The advocate finds out that the vote fell the other way.
These negative outcomes are not a true reflection of the quality of the work that was done (even though it may feel that way some times). When our satisfaction with our work or sense of success is attached to whether or not the outcome was a good one, it can be very painful. It can feel like failure.
But so often, we aren’t in control of the outcome, no matter how hard we work or how perfect we try to be. Or how much the animals deserve a better ending.
We can’t control what others do. We can’t take responsibility for other people’s actions. And some of the time, bad things happen and it’s no one’s fault at all.
The outcome has to do with so much more than any one person. These situations don’t begin or end with us. They’re often complex and always way bigger than you or me.
However, we are responsible for what we do – how we relate to challenging circumstances and how we conduct ourselves.
So we can choose to commit to doing the daily work to the very best of our abilities. We can invest in the process, rather than just the end result. Instead of allowing our self-worth, happiness, and sense of success come from the outcome alone, we can determine our own conditions of success by asking ourselves:
Am I conducting myself in such a way that, no matter what the outcome is, I can be proud of and at peace with myself?
That is something we have some control over.
Everyone’s conditions of success will be different: Was I compassionate? Hardworking? Fully engaged? Flexible and creative? Calm and non-reactive? Did I make those around me feel respected and that I valued them?
Even when the outcome is a good one, it helps to consider how you felt getting there. Winning can come at a cost to ourselves and others too. We can choose to be mindful of how we’re engaging with our work each day and do so in a way that allows us to feel good about how we treated ourselves and others.
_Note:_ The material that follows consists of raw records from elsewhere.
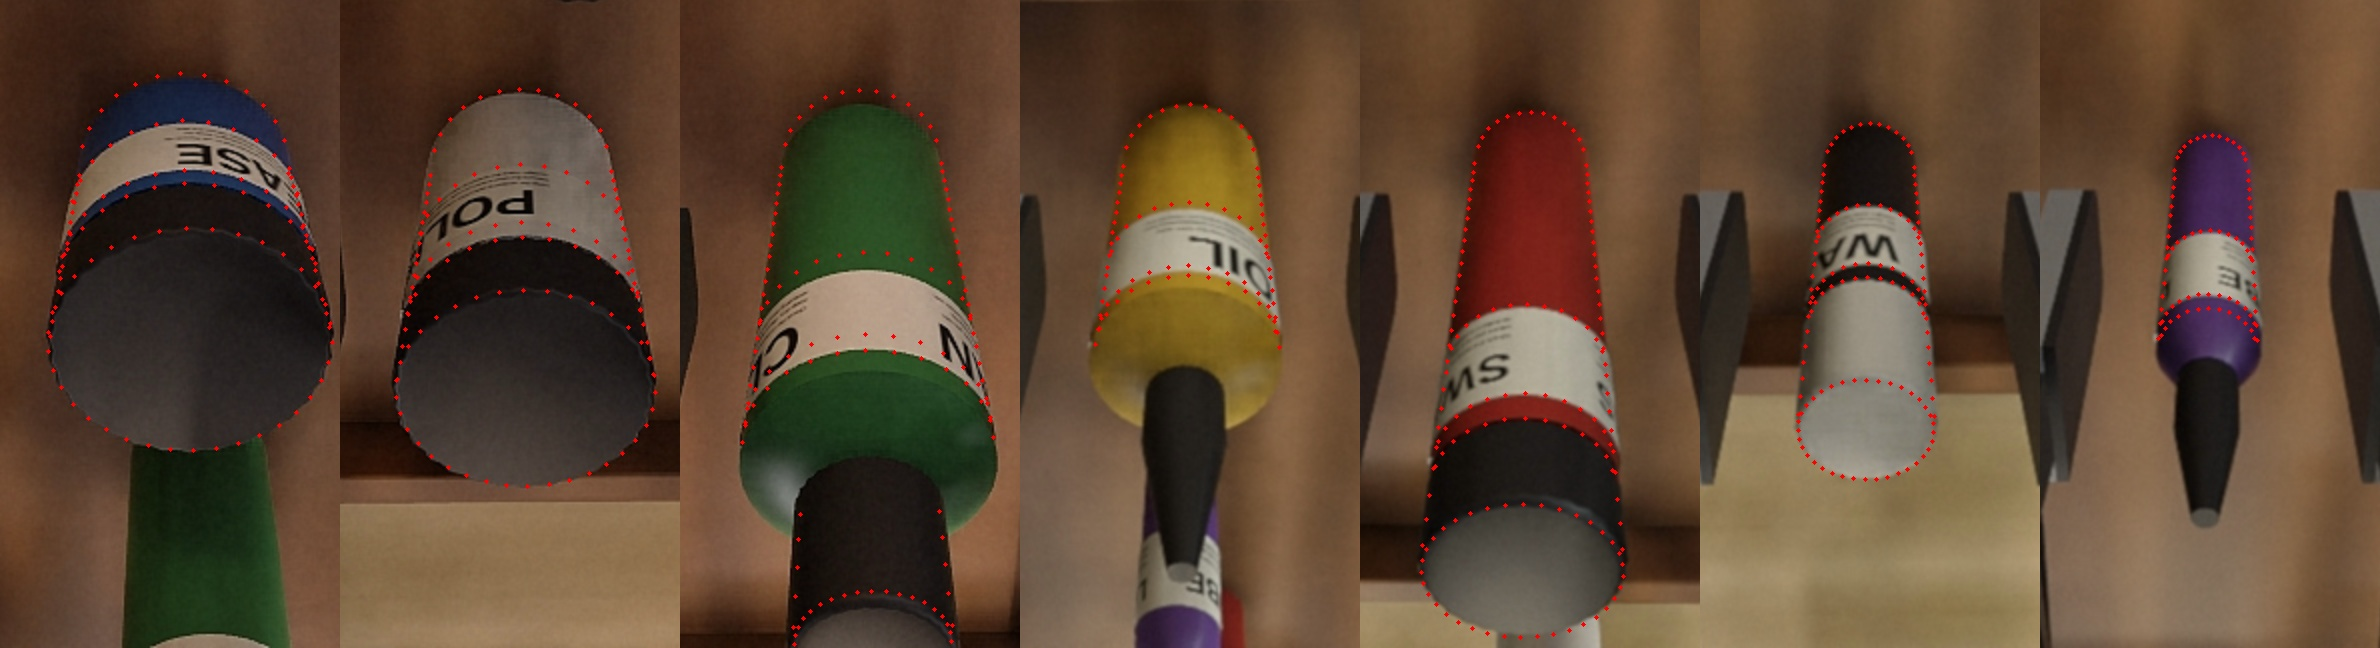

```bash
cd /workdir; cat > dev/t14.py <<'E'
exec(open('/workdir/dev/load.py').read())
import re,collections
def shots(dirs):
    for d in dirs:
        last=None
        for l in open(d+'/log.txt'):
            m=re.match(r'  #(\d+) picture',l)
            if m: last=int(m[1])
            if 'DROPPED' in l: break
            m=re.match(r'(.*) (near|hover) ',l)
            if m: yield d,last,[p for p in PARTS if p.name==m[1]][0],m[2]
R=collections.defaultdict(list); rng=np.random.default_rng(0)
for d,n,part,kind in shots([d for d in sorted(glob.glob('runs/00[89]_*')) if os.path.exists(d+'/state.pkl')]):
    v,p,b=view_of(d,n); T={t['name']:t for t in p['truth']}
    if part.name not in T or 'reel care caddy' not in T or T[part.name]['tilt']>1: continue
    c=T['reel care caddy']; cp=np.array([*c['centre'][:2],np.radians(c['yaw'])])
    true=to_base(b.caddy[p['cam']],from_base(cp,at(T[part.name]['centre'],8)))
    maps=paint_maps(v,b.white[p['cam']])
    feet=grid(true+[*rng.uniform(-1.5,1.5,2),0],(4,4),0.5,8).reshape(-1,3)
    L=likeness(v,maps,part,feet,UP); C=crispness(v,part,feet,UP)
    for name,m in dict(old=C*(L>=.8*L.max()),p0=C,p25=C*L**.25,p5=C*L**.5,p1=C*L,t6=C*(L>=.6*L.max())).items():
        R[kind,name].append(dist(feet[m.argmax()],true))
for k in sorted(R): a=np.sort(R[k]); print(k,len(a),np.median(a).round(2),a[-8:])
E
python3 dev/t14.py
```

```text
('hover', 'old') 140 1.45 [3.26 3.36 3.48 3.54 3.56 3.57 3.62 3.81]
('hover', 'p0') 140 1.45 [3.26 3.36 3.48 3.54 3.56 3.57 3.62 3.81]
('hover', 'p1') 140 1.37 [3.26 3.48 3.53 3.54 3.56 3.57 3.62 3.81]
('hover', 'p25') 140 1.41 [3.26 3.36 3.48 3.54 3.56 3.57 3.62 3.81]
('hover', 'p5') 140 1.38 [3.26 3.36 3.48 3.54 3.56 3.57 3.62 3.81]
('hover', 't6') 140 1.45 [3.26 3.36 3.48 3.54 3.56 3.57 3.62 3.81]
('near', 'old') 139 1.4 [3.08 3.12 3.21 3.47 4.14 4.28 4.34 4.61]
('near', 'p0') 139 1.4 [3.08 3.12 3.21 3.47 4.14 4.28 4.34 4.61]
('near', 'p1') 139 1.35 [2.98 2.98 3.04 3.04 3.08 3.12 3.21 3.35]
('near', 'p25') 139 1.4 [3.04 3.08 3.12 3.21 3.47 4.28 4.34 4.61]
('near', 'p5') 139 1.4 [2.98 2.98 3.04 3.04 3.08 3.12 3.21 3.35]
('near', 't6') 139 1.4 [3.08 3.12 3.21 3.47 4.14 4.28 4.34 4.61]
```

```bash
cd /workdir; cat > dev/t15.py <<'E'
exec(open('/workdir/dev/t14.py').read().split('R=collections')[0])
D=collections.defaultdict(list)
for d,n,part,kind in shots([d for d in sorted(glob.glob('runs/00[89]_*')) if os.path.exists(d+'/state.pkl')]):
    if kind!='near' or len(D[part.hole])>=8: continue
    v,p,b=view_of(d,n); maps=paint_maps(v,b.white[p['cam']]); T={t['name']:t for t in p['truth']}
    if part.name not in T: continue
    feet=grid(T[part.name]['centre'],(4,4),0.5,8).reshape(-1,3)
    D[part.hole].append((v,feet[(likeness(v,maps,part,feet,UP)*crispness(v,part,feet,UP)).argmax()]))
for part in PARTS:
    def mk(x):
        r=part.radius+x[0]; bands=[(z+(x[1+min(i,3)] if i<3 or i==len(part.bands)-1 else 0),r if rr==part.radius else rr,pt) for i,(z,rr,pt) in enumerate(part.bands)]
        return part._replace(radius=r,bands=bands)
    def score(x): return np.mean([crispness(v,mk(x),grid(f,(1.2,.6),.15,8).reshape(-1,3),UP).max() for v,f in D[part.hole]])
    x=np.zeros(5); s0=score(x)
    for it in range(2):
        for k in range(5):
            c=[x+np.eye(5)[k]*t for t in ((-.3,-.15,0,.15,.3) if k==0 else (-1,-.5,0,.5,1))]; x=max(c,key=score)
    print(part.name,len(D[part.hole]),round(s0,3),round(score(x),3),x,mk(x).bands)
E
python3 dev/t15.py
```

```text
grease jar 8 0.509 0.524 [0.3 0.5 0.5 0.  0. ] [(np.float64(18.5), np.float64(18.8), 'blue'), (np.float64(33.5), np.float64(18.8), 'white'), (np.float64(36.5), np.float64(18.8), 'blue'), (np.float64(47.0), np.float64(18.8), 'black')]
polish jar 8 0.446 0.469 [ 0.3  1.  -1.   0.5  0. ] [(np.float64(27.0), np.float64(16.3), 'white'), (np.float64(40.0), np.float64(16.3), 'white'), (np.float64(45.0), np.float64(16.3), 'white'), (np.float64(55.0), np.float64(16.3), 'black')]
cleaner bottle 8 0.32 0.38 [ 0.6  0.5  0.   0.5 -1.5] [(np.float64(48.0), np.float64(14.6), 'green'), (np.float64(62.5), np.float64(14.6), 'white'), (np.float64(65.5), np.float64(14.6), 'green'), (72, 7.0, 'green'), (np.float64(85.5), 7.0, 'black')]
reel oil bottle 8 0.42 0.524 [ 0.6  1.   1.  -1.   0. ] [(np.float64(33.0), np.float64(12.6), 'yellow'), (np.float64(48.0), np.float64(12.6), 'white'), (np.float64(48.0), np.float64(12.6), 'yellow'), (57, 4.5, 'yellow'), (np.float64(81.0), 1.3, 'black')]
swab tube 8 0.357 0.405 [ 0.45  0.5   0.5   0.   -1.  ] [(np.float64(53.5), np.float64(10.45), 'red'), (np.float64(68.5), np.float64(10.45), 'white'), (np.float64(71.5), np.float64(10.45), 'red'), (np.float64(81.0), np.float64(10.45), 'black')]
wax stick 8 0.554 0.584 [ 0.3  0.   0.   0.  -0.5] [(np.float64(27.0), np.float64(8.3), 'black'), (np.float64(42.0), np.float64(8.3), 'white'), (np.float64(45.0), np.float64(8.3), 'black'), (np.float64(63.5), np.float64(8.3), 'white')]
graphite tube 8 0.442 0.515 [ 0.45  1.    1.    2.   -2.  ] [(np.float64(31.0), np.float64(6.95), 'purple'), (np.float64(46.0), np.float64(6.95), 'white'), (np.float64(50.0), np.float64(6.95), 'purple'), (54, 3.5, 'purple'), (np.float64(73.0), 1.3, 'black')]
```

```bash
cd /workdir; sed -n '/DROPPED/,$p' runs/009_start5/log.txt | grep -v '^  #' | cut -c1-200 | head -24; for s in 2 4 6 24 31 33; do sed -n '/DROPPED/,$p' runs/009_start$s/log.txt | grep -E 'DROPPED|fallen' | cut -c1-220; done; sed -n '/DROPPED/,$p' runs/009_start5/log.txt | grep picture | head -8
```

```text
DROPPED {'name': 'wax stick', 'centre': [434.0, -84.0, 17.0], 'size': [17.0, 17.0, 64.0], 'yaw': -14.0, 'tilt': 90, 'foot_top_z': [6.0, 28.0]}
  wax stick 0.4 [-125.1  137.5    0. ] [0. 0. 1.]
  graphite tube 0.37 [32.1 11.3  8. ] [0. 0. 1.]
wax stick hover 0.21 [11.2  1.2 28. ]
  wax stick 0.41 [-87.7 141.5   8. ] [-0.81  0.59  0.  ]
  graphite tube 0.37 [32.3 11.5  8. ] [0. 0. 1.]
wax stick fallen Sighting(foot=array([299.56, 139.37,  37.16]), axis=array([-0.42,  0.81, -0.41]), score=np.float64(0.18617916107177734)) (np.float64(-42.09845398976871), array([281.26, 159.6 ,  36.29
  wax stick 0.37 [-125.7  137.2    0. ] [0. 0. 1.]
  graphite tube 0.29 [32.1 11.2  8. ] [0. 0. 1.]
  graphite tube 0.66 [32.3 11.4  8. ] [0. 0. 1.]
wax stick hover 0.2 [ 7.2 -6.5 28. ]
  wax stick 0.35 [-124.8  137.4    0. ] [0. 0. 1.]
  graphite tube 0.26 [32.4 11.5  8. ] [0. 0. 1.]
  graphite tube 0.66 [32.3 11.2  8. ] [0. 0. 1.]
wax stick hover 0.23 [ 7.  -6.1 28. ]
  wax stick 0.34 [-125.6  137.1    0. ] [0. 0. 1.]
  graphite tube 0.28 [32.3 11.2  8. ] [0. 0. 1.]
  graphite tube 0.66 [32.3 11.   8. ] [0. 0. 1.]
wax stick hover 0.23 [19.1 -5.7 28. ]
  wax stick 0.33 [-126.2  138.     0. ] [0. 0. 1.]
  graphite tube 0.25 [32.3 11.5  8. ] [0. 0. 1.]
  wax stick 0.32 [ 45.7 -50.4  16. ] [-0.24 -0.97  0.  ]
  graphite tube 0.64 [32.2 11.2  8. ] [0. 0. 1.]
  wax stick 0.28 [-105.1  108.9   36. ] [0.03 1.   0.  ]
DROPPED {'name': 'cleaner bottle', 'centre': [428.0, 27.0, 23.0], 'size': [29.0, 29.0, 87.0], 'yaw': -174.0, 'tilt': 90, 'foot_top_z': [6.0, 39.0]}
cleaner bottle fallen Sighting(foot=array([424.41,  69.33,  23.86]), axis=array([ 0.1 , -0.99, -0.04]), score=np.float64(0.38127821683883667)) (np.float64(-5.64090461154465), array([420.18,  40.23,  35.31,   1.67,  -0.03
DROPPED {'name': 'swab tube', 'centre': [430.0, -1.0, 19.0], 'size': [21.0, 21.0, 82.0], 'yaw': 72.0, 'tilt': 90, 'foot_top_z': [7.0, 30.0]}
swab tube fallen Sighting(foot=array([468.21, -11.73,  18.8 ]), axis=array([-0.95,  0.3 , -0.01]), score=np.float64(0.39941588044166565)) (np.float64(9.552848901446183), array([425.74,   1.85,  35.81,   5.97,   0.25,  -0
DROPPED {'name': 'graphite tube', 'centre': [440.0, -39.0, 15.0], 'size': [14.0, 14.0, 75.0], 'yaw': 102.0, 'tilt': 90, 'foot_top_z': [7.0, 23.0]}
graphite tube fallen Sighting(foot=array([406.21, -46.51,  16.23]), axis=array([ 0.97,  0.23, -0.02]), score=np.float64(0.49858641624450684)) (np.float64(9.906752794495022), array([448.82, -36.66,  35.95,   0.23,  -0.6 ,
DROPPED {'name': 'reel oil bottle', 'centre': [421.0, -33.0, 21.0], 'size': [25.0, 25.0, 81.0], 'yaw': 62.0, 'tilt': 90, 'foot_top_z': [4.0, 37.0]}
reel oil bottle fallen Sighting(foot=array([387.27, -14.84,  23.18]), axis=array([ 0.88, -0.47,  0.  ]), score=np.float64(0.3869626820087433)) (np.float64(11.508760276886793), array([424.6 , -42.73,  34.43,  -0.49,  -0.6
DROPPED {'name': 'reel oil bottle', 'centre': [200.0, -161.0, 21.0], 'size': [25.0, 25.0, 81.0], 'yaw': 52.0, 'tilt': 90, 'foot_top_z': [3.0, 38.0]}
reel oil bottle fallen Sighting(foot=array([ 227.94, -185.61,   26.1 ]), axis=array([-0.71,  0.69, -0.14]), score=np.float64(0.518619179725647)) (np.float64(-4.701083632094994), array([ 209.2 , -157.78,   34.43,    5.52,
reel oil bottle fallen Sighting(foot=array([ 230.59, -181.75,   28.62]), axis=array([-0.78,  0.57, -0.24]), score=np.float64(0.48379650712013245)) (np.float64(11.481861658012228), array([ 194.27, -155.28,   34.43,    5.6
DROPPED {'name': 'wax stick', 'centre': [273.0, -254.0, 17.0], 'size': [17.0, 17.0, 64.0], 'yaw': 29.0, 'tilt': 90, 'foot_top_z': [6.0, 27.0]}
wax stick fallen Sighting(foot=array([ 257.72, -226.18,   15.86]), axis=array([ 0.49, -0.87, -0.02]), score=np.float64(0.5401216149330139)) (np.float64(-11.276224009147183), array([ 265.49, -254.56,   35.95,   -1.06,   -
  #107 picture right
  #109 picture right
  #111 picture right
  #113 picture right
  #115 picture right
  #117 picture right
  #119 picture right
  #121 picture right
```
Letting go of the outcome is not easy.
Of course we want every pet to be adopted and for the adoption to work out. We want to help our training and veterinary clients in order to increase the quality of their pets’ lives. We want to win the vote and change policies so that laws are fair, humane, and effective. We want to do our best work and have our efforts succeed, so that every animal that we touch gets to live and be well.
Letting go of the outcome doesn’t mean that we stop trying or that we don’t work as hard. It’s not passive resignation. It means learning to recognize what we can and cannot control. It means being actively aware of the truth in the present moment. And trying not to attach our sense of success or happiness to the outcome.
It means that we stop beating ourselves up and have some self compassion when painful things (that are often beyond our control) happen. It means we allow ourselves to feel difficult emotions, so that we can process them and let them go. If there is something to learn from these experiences, then we do so, and we bring that knowledge with us as we move forward, so that we can do it differently next time.
And we can acknowledge that we did good work that mattered and made a difference, even if in the end, the outcome wasn’t what we had hoped for.
If we showed up, paid attention, acted with compassion, and stayed present to those around us, then we gave the best of ourselves and that is enough. That’s succeeding, each and every day.
Journal prompt: What are some ways you can measure your success internally, without it depending on the outcome? What would be your personal conditions of success?*
*Fist bump to Jen Louden, who taught me about the Conditions of Enoughness which inspired this phrase!